Zev Wainberg, MD, assistant professor of medicine at the UCLA Jonsson Comprehensive Cancer Center, and colleagues evaluated the highly potent (IC50 <5 nm) BMN 673 (BioMarin) in 87 patients with germline BRCA-mutant breast cancer (n=18), germline BRCA-mutant ovarian cancer (n=28), Ewing’s sarcoma family of tumors (n=14) or small cell lung cancer (n=12).

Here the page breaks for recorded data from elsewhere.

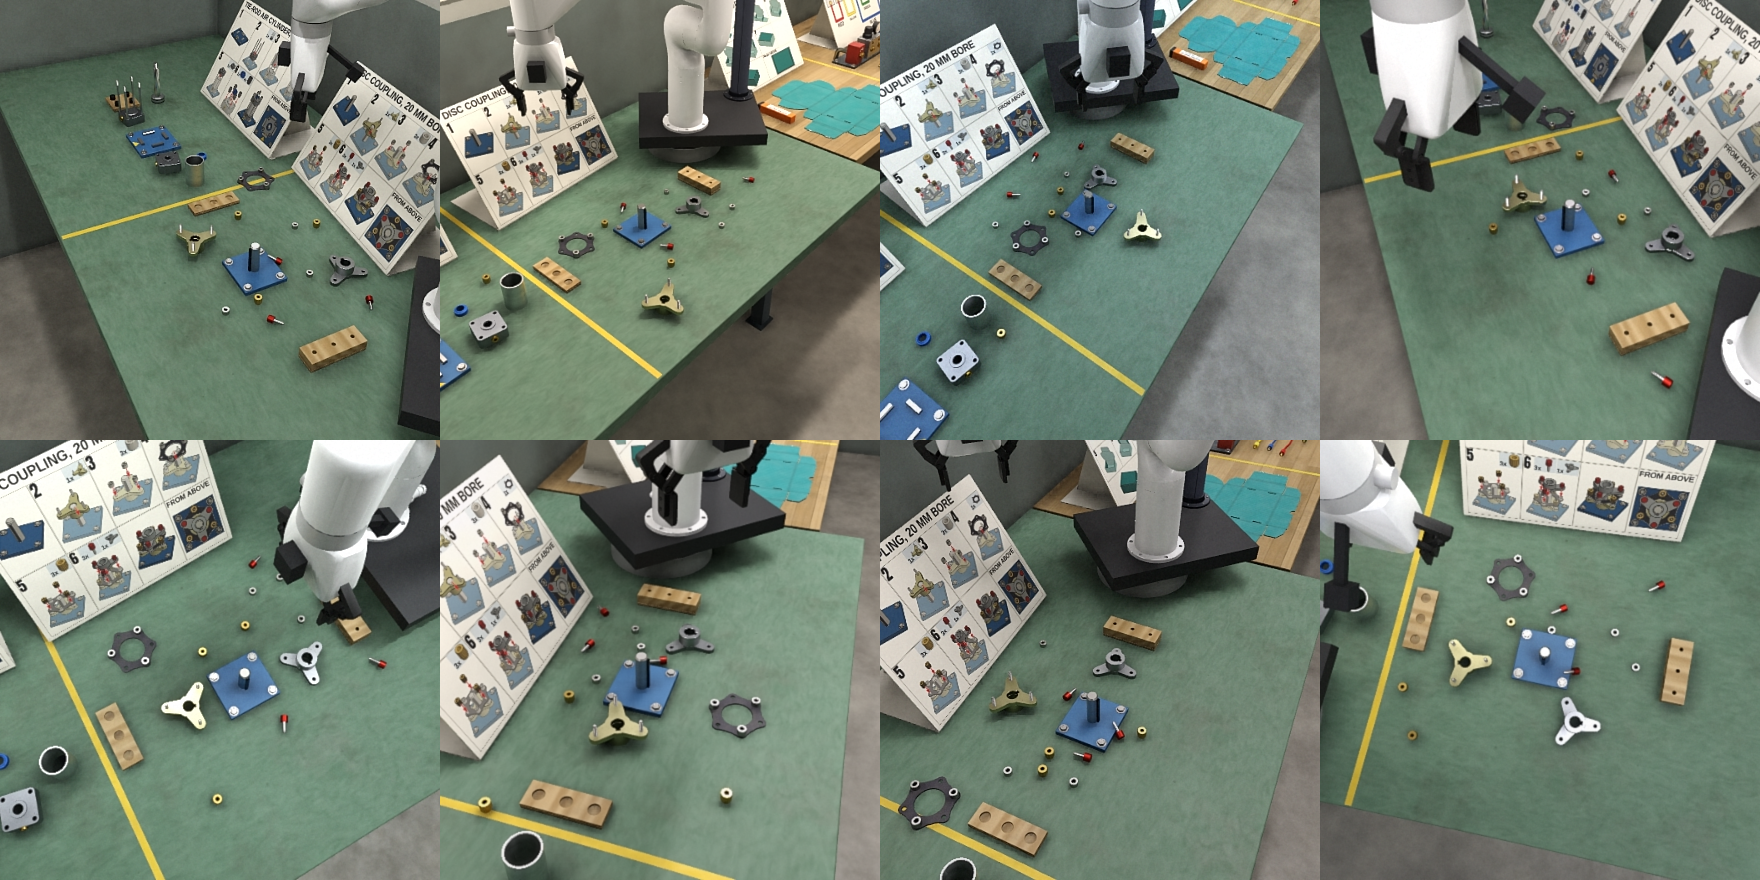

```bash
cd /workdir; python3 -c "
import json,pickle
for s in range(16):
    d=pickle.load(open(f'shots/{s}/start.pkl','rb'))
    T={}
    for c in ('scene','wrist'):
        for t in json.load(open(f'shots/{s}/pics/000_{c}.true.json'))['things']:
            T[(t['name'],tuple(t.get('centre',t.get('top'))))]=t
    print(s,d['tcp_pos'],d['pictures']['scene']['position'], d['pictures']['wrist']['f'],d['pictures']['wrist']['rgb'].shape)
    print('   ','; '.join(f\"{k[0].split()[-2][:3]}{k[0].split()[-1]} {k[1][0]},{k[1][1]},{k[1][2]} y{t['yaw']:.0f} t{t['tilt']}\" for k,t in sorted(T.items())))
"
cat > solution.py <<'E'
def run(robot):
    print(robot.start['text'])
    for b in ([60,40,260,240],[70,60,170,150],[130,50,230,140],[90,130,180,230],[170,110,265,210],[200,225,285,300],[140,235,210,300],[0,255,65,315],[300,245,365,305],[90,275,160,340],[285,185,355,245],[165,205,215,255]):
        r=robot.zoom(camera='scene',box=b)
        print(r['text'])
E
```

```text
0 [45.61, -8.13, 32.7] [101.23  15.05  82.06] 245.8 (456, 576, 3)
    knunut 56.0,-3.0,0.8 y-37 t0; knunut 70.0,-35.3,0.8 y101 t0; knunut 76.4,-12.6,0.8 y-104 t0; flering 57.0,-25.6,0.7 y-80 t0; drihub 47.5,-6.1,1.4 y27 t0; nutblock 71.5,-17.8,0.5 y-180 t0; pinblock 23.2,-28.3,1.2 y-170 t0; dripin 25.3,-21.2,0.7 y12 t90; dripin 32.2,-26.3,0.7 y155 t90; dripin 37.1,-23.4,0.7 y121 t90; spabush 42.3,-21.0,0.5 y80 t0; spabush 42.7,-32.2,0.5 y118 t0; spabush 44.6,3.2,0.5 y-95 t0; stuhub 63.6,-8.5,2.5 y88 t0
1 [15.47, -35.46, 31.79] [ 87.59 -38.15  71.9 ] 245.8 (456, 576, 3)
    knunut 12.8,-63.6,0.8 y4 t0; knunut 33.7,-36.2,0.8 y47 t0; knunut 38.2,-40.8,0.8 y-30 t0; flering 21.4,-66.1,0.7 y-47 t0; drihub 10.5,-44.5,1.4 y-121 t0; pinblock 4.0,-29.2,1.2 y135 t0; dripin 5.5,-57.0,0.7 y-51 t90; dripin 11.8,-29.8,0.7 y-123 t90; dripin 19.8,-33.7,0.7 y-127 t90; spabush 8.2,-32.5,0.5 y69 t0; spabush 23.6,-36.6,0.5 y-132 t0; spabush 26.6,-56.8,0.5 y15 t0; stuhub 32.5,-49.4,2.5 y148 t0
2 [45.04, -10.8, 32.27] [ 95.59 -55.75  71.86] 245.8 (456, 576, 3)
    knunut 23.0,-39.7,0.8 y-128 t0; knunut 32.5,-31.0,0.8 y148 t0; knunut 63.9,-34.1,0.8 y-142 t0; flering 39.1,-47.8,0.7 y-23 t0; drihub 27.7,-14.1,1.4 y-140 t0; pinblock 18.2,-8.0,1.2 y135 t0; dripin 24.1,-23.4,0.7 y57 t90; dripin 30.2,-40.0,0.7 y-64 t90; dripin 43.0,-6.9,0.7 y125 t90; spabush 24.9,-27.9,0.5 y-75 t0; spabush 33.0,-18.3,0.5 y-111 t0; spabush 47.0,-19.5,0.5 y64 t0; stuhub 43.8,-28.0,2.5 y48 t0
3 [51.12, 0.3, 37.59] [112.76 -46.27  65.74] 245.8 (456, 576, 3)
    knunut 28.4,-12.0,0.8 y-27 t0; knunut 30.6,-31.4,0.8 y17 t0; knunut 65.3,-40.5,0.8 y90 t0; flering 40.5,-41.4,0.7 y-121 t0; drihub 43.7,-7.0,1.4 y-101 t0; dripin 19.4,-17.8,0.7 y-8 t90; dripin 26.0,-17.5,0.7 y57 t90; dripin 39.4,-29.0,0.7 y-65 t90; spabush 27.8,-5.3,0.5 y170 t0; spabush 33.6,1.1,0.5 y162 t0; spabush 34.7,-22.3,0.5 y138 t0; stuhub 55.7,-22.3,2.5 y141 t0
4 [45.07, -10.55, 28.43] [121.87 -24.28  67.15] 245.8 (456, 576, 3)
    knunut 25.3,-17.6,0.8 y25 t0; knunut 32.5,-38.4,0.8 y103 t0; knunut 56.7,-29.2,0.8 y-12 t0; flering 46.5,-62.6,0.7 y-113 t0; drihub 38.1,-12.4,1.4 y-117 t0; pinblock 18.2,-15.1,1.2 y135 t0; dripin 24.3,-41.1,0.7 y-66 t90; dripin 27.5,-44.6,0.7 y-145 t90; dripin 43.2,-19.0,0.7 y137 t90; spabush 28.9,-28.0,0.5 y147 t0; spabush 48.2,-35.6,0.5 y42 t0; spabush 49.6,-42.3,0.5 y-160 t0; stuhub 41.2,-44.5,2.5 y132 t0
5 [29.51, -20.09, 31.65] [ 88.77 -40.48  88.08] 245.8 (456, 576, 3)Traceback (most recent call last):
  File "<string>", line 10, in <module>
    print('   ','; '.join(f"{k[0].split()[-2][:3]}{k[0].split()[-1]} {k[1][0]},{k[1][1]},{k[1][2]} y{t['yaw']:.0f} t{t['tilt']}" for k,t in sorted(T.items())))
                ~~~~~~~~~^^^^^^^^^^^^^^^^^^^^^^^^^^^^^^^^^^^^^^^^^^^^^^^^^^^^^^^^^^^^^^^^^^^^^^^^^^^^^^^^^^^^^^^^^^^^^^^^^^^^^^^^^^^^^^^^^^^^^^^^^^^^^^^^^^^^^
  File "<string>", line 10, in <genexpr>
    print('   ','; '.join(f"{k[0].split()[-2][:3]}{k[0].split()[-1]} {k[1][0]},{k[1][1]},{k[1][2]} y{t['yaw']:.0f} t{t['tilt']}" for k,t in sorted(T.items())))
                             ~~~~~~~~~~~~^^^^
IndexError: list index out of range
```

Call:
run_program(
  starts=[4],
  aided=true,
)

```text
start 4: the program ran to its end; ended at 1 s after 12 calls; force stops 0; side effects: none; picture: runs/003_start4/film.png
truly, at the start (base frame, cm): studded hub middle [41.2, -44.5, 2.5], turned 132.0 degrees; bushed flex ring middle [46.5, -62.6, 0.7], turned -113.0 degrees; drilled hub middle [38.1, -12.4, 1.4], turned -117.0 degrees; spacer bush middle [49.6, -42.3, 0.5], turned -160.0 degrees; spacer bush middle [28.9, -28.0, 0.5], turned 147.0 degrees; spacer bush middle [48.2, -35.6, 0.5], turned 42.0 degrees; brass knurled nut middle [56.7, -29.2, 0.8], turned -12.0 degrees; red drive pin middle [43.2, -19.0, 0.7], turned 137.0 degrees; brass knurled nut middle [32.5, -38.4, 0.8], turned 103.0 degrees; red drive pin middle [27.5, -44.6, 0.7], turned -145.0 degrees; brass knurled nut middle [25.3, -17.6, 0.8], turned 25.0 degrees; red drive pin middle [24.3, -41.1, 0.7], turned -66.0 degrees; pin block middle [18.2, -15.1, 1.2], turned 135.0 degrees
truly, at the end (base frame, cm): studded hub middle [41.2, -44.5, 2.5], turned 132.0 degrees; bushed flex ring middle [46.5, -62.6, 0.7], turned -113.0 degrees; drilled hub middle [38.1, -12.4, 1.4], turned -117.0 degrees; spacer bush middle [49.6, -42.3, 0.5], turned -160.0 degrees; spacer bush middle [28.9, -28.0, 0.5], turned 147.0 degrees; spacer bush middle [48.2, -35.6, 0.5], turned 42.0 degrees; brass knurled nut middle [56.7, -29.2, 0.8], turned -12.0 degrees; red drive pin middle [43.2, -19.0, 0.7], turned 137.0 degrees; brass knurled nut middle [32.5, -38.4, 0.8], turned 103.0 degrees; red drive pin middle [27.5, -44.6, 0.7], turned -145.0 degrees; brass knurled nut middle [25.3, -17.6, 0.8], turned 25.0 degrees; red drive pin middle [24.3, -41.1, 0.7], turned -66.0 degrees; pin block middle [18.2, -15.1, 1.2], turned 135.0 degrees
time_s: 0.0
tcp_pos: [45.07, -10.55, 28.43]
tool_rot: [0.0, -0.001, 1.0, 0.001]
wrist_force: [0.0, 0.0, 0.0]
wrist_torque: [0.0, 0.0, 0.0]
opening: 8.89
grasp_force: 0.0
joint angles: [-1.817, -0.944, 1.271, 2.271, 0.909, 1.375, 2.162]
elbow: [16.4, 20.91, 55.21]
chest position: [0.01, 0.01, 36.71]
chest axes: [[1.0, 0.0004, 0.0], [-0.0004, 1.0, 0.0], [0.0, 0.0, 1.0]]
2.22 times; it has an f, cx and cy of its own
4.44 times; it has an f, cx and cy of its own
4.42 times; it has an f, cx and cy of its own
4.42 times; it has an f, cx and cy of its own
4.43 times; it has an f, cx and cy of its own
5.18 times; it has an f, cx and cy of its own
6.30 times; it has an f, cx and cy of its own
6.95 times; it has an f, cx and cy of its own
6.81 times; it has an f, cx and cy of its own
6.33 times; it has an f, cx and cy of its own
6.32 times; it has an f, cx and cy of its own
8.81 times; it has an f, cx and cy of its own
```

“The rationale for tumor selection in the case of BRCA tumors is based on the premise that the inhibition of PARP results in synthetic lethality in tumors and loss of BRCA protein function,” Wainberg said during a press conference. “In SCLC, it’s based on preclinical data that demonstrated high expression of PARP in SCLC models, and cell lines in in vivo models of SCLC are very sensitive to PARP inhibition. In the Ewing’s sarcoma family of tumors, the common translocations are associated with increased PARP expression, and human models have also been shown sensitive to PARP inhibition.”
The median age of the patients was 53 years. The population had been treated with a mean of three previous chemotherapy regimens.
Each patient received a maximum 1 mg daily of BMN 673.
Twelve of 26 RECIST-evaluable patients with germline BRCA-mutant ovarian cancer demonstrated complete or partial response. The clinical benefit response rate — which included those who demonstrated complete response, partial response or stable disease lasting 24 weeks — was 82%.
The median duration of response in this cohort was 26.9 weeks (95% CI, 15.9-27.4) and median PFS was 33.4 weeks (95% CI, 28.1-40.4).
RECIST criteria for partial or complete response were achieved in 44% of patients with germline BRCA-mutant breast cancer. The clinical benefit response rate was 72%.
Median duration of response for patients with breast cancer was 27.9 weeks (95% CI, 19.9-40.3). Median PFS was 33.1 weeks (95% CI, 13.1-40.4).
Patients with SCLC demonstrated a 55.7% decrease in tumor size after 12 weeks of treatment. Twenty percent of patients achieved minor response. Researchers have initiated an evaluation of BMN 673 in a larger cohort of 20 patients with SCLC, Wainberg said.
No patients with Ewing’s sarcoma demonstrated response.
The treatment was generally well tolerated, Wainberg said. The most common adverse events, observed in 25% to 30% of patients, were mild to moderate myelosuppression with fatigue, nausea and alopecia. Grade 3 adverse events included thrombocytopenia (17.5%), anemia (15%) and neutropenia (6.3%).
Based on these data, researchers have initiated a phase 3 trial designed to evaluate BMN 673 combined with chemotherapy in patients with metastatic breast cancer.
For more information:
Wainberg Z. Abstract #C295. Presented at: International Conference on Molecular Targets and Cancer Therapeutics; Oct. 19-23, 2013; Boston.
Disclosure: The study was funded by BioMarin Pharmaceutical.